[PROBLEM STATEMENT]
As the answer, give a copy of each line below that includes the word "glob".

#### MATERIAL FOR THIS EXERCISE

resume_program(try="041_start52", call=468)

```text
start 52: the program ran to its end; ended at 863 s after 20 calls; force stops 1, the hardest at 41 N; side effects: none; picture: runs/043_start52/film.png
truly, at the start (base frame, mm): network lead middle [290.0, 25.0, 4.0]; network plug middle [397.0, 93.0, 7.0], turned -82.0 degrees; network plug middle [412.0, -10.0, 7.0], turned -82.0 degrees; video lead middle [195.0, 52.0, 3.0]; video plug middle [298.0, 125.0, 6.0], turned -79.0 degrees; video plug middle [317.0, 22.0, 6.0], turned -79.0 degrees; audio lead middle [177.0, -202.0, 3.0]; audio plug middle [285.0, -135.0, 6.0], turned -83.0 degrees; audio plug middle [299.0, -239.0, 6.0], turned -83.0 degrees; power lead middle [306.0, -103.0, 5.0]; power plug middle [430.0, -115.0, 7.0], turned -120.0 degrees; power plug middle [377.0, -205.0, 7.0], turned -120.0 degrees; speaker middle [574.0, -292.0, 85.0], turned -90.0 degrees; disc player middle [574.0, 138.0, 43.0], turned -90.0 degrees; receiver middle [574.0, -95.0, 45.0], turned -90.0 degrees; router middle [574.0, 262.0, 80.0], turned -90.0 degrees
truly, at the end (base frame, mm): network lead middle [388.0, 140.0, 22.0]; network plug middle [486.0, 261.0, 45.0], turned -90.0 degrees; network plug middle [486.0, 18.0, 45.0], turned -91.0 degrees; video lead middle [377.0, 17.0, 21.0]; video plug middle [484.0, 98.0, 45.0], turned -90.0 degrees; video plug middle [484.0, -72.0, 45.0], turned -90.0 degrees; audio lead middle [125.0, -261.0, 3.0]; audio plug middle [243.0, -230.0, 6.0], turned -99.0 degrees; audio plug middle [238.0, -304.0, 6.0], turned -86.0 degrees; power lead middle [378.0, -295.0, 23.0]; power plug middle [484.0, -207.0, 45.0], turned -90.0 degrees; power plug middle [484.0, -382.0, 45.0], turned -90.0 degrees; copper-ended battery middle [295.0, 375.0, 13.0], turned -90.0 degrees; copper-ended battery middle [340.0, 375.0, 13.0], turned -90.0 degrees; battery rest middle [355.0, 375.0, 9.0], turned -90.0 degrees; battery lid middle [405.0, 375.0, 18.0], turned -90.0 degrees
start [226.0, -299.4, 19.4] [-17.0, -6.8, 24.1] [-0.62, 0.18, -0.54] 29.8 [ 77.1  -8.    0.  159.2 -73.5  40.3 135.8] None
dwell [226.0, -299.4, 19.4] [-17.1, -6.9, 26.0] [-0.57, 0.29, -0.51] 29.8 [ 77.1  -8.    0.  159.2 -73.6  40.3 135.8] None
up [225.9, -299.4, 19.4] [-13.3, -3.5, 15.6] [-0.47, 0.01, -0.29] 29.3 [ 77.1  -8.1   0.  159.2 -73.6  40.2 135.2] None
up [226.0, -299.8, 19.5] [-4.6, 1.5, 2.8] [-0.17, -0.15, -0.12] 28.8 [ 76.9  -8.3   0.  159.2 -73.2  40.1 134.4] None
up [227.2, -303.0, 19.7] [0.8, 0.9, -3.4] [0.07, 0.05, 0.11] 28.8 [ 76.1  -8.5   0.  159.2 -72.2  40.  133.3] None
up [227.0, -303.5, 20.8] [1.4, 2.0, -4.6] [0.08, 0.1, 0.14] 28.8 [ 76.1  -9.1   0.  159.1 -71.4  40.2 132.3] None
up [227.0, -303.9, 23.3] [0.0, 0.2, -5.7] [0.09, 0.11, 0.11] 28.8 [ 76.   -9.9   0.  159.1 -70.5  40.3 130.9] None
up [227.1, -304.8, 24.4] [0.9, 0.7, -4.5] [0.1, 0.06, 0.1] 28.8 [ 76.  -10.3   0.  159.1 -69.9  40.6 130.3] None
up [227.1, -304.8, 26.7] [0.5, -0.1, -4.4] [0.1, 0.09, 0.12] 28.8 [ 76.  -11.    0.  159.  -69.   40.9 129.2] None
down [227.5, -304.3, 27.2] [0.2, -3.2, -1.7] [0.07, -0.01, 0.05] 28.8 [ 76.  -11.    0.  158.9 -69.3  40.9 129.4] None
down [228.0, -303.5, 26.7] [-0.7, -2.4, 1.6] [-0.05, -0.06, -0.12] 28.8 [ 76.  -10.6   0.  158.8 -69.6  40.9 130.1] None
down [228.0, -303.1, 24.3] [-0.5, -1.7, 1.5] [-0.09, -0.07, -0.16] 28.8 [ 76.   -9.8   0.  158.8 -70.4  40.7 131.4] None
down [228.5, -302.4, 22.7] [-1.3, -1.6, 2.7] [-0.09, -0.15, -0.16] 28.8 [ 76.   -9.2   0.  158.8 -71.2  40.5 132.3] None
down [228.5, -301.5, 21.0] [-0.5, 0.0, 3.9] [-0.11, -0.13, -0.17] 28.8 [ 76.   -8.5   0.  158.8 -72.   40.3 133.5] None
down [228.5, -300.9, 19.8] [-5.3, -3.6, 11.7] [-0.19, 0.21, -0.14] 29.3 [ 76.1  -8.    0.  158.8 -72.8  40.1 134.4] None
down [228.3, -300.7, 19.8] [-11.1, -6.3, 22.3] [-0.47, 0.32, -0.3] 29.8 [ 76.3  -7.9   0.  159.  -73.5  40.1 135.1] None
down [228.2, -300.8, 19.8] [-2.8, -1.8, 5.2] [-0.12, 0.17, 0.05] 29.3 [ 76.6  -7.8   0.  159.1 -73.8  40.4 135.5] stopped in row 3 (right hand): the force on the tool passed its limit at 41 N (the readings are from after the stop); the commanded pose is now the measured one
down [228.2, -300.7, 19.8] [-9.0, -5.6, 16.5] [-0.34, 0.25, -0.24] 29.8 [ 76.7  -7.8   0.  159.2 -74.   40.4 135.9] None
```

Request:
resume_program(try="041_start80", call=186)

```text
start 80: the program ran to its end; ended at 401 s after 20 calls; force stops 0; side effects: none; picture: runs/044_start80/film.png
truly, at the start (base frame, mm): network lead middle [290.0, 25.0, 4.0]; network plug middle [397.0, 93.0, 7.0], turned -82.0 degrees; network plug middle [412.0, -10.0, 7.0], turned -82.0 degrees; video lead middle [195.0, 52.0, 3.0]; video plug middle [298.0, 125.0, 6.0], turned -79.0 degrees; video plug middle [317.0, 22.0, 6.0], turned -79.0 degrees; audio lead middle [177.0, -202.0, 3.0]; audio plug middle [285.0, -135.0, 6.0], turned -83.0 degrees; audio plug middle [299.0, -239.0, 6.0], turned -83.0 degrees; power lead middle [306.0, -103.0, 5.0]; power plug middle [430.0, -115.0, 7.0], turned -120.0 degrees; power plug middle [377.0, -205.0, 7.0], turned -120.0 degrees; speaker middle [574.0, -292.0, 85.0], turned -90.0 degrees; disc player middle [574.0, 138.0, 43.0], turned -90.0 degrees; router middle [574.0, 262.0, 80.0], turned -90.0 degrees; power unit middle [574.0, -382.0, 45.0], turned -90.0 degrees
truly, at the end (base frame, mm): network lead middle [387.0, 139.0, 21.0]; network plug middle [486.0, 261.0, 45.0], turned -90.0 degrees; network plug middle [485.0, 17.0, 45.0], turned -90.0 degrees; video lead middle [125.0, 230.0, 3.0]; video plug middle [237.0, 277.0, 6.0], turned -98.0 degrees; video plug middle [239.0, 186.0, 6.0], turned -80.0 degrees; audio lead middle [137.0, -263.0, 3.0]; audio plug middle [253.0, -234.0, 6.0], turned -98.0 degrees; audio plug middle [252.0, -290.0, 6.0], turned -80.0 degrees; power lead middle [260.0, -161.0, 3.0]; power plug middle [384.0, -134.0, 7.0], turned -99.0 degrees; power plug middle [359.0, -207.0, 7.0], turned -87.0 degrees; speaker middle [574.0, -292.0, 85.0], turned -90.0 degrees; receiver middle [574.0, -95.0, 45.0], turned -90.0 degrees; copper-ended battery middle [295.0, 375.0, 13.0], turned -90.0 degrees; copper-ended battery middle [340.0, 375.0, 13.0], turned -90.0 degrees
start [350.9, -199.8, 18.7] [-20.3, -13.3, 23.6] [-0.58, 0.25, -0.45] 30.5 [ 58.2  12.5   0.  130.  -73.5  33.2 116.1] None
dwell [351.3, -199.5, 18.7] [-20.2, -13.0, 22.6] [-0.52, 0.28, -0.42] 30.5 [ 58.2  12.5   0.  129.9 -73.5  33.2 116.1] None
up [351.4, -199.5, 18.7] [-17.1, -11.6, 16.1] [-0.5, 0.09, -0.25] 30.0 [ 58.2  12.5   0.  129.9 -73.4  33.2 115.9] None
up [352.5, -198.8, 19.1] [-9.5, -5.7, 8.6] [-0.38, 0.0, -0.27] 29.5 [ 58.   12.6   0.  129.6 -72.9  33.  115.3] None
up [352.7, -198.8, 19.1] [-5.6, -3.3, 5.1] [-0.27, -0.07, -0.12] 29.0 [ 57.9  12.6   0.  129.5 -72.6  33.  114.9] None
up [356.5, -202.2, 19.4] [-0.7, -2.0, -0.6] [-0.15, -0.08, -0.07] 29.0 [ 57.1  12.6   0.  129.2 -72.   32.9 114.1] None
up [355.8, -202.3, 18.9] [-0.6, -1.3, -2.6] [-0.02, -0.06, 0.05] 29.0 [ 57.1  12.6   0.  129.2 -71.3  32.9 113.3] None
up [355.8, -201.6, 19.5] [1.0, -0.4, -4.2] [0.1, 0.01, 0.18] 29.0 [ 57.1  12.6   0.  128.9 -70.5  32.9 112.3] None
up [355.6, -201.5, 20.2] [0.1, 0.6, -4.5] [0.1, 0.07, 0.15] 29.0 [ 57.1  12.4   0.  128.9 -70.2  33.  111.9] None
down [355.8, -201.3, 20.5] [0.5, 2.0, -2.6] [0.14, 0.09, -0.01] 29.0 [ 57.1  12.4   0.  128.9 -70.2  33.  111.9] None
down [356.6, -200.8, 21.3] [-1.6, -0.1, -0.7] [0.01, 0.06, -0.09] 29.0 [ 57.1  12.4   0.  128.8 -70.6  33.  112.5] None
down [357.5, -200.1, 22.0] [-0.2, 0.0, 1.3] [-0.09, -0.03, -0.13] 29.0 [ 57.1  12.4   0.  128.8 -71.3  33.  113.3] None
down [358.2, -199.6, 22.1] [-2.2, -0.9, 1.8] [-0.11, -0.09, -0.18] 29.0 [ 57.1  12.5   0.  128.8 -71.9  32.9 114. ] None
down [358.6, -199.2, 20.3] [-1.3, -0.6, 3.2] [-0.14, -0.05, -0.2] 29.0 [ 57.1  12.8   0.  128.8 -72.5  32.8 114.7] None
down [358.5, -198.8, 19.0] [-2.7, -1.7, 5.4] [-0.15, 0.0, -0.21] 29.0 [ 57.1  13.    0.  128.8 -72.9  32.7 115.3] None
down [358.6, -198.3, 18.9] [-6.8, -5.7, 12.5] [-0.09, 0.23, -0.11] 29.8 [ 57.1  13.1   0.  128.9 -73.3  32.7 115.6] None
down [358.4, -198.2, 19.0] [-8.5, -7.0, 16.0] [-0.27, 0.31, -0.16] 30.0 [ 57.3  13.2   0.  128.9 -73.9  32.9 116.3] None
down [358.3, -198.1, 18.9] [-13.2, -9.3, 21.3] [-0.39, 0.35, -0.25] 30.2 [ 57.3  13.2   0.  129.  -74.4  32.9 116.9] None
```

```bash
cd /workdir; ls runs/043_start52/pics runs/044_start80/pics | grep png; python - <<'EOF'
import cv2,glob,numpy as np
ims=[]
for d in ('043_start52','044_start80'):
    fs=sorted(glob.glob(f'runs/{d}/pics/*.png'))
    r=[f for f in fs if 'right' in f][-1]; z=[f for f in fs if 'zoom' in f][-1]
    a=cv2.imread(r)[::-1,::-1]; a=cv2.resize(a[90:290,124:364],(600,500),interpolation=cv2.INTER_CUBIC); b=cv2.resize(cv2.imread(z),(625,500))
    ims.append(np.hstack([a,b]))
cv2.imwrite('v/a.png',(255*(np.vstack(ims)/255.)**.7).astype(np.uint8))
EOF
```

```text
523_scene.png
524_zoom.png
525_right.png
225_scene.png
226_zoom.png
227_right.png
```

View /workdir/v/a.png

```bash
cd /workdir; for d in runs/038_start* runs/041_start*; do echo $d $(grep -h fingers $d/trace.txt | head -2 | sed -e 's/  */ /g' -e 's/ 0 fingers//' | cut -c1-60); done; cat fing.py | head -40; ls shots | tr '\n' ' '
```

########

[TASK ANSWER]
import cv2,glob,numpy as np
    fs=sorted(glob.glob(f'runs/{d}/pics/*.png'))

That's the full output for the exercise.